Thumb rule that Prometheus recommends to determine the Disk requirement is calculated as below:

needed_disk_space = retention_time_seconds * ingested_samples_per_second * bytes_per_sample
For example: For 15 days storage 1296000(seconds) * 10000 
(samples/second) * 1.3(bytes/sample) = 16,848,000,000 (bytes). Which 

would be approximately 16 Gigabytes. 

To lower the rate of ingested samples, you can either reduce the number of time series you scrape (fewer targets or fewer series per target), or you can increase the scrape interval. However, reducing the number of series is likely more effective, due to compression of samples within a series.
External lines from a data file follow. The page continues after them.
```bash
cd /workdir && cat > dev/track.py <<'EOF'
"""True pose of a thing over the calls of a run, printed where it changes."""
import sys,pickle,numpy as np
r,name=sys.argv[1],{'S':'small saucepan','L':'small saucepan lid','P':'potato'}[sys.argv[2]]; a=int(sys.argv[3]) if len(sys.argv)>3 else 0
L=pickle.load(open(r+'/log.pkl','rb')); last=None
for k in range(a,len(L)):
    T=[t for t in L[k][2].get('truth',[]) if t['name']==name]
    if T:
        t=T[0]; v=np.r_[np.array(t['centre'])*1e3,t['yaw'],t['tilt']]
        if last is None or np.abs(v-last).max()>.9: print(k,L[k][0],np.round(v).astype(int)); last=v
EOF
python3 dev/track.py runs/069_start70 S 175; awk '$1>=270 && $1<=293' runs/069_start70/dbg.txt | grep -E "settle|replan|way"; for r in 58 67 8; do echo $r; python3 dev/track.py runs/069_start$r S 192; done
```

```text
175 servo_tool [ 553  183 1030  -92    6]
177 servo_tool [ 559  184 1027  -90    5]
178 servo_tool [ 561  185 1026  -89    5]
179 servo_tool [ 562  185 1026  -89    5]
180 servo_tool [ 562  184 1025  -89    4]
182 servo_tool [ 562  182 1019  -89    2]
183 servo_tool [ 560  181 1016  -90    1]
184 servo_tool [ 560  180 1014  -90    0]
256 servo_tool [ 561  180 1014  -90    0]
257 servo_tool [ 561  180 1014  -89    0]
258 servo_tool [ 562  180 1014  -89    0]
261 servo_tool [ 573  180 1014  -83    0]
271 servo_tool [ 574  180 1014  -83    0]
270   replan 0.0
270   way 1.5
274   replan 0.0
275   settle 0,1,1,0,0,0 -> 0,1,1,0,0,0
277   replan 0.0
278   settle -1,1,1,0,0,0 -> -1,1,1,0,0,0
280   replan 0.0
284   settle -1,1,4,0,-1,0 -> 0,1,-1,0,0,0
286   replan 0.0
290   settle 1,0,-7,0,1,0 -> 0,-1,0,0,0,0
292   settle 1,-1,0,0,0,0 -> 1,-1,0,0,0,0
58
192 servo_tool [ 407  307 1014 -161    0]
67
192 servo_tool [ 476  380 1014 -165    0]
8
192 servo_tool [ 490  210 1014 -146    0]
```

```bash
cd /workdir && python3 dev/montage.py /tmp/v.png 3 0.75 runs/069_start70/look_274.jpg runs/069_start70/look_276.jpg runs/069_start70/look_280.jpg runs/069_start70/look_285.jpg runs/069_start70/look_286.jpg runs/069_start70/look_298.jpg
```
More details on Prometheus storage can be found here.

Scale out

There are in fact various ways to scale and federate Prometheus. The architecture is to have multiple sharded Prometheis, each scraping a subset of the targets and aggregating them up within the shard. A leader federates the aggregates produced by the shards, and then the leader aggregates them up to the job level.

An interesting read on Scale out is here for further information.

Grafana

Grafana requirement is simple and it just requires minimum 255mb RAM and a single core. You might need a little more RAM if the requirement includes: * Server side rendering of images * Alerting * Data source proxy

The bottleneck for Grafana performance is the time series database backend with complex queries. By default, Grafana comes with SQLite, an embedded database stored in the Grafana installation location.